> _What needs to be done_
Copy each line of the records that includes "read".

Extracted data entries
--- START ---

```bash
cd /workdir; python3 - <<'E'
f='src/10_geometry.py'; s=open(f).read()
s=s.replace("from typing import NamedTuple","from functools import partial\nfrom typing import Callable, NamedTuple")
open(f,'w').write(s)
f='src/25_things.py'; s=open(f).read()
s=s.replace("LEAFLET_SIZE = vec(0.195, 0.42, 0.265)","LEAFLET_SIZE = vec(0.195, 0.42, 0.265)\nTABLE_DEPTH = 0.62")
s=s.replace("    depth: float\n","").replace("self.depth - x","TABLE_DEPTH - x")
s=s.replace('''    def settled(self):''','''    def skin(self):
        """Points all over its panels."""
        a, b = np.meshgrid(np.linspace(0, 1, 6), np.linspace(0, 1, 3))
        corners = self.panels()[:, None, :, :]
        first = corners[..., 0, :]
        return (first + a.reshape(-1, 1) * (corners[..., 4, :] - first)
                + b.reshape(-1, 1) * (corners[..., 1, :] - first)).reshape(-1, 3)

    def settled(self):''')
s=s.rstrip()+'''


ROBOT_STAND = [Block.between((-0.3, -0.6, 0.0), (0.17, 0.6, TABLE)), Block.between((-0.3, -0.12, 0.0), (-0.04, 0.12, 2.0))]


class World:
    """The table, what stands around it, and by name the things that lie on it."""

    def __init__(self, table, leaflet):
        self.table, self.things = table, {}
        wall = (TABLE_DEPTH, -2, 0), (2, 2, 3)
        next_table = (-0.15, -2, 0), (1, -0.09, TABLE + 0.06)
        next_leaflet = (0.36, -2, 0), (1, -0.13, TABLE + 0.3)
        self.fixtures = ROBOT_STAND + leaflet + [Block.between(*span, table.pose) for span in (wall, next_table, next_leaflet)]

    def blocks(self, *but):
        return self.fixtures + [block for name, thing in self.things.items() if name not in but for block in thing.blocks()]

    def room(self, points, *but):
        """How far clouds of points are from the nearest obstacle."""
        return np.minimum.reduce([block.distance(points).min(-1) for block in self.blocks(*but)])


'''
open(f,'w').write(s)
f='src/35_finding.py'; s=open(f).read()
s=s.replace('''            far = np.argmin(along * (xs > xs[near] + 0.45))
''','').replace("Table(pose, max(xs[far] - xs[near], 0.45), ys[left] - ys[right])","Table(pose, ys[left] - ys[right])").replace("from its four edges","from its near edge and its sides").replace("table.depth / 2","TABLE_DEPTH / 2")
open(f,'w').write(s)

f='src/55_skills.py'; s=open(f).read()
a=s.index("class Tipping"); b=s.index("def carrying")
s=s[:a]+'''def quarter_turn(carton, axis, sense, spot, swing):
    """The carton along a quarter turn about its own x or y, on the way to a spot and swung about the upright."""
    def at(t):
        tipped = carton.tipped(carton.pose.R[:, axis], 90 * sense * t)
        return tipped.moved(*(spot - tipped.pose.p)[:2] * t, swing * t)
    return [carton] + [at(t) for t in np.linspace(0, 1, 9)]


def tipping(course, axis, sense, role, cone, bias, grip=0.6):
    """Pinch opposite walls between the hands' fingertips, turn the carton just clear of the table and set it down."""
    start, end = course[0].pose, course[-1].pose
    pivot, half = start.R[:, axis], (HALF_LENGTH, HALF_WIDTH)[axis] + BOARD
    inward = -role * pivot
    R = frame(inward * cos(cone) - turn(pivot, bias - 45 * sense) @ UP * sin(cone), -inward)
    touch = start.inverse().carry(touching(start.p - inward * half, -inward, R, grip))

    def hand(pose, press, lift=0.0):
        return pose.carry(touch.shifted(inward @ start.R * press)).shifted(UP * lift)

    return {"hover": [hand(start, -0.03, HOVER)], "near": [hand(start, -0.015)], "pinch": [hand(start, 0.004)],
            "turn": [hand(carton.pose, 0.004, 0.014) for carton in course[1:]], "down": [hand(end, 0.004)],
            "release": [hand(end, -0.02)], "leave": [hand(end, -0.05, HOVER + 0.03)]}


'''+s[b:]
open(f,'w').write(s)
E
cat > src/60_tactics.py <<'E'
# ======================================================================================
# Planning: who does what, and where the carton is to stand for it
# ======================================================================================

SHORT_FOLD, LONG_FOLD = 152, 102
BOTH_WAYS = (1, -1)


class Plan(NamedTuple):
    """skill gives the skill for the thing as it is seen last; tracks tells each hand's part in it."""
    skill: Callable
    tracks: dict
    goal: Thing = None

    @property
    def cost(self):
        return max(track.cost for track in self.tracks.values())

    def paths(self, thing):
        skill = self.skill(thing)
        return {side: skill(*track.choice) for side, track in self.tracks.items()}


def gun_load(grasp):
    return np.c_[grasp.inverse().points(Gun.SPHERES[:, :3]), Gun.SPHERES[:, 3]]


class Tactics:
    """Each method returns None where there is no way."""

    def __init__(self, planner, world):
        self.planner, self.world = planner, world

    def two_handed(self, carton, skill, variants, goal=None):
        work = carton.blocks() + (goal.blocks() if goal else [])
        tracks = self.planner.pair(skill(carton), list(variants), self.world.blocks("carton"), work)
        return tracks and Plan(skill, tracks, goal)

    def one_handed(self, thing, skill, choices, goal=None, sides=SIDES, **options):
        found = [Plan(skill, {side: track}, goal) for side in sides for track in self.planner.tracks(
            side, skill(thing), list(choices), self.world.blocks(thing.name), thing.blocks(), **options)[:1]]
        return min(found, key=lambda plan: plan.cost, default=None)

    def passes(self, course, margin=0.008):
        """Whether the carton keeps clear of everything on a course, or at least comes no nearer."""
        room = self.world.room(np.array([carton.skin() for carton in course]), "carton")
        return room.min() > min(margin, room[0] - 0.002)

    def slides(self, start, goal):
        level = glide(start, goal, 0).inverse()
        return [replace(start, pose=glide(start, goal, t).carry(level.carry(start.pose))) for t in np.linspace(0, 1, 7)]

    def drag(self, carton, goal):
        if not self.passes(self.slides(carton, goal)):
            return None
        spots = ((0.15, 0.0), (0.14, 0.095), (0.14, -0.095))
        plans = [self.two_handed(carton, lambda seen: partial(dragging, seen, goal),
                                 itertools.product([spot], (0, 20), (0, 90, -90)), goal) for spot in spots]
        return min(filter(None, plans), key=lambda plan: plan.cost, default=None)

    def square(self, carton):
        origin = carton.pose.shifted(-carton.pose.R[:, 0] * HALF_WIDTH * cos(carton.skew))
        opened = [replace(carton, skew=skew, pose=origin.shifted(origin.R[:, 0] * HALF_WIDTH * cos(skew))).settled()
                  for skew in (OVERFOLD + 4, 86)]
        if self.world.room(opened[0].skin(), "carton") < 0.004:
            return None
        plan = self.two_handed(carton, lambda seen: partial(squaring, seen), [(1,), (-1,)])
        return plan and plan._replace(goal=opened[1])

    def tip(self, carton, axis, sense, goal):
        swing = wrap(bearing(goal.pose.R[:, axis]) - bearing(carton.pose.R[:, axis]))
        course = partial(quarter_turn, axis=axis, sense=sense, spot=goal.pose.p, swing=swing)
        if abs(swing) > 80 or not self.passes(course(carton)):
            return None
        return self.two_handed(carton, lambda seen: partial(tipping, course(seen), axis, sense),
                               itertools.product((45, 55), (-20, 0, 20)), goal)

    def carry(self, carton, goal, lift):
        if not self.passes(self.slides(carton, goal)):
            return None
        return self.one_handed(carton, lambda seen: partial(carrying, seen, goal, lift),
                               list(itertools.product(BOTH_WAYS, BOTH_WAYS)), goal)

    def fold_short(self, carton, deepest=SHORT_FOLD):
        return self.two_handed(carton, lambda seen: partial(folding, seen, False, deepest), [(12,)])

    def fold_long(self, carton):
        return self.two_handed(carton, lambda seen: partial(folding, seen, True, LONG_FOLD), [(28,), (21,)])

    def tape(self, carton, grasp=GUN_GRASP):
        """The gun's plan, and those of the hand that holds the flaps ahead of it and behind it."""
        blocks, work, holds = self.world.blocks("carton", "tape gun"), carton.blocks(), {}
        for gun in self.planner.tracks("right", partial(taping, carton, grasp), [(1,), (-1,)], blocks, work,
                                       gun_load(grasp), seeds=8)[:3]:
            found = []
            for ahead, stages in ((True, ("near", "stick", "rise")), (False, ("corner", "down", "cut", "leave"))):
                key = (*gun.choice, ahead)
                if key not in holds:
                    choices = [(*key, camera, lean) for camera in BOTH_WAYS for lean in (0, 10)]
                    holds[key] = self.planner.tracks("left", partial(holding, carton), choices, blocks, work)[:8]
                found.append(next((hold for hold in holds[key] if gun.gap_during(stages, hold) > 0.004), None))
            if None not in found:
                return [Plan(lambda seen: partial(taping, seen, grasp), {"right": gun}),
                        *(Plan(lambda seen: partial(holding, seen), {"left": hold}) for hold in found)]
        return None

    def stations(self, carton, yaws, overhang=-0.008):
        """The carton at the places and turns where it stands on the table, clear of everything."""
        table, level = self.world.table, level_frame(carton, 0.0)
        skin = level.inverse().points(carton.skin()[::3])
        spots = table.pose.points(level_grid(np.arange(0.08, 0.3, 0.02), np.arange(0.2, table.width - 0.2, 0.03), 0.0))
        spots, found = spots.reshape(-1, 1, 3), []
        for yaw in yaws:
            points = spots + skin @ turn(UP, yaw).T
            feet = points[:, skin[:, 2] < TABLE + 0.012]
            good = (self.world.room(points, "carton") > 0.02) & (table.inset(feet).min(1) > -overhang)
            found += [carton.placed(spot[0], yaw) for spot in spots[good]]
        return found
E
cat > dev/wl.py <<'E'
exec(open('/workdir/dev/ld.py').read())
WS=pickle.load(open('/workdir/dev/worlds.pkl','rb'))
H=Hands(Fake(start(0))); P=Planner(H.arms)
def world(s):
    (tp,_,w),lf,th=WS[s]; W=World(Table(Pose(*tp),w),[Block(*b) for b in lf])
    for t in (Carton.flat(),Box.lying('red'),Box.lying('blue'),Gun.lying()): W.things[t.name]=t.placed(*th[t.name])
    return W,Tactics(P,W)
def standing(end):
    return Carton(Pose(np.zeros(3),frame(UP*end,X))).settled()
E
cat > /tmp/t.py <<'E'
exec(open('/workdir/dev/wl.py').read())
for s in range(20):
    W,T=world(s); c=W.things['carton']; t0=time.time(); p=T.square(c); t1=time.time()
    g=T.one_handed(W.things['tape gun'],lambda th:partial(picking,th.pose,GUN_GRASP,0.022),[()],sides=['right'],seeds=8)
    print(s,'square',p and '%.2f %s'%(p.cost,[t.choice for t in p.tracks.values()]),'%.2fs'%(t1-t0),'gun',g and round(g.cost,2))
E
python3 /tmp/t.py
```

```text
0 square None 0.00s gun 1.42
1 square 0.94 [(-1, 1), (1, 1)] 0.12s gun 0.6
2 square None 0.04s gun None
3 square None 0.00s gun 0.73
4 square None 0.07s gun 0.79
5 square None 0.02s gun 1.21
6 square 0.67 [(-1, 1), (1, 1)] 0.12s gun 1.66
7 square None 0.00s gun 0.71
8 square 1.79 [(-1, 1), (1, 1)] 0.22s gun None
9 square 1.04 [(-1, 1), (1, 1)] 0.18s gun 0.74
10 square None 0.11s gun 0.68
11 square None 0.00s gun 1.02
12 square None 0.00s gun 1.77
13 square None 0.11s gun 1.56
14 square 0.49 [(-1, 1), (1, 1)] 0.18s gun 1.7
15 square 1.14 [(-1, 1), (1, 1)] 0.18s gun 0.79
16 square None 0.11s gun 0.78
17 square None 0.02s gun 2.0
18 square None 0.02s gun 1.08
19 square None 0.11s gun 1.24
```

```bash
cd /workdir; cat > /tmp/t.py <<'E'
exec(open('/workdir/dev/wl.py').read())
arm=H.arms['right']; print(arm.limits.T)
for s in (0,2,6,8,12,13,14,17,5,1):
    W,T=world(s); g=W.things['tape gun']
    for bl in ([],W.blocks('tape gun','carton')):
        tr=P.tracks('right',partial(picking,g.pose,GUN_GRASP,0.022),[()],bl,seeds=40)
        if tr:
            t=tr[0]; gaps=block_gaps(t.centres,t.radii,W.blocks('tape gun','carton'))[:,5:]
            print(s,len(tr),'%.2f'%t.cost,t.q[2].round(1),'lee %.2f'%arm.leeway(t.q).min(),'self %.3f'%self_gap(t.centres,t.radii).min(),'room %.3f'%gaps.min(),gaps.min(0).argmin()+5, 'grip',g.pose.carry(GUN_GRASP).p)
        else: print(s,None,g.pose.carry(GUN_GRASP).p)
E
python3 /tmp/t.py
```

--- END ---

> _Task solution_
f='src/10_geometry.py'; s=open(f).read()
f='src/25_things.py'; s=open(f).read()
f='src/35_finding.py'; s=open(f).read()
f='src/55_skills.py'; s=open(f).read()
exec(open('/workdir/dev/ld.py').read())
exec(open('/workdir/dev/wl.py').read())
exec(open('/workdir/dev/wl.py').read())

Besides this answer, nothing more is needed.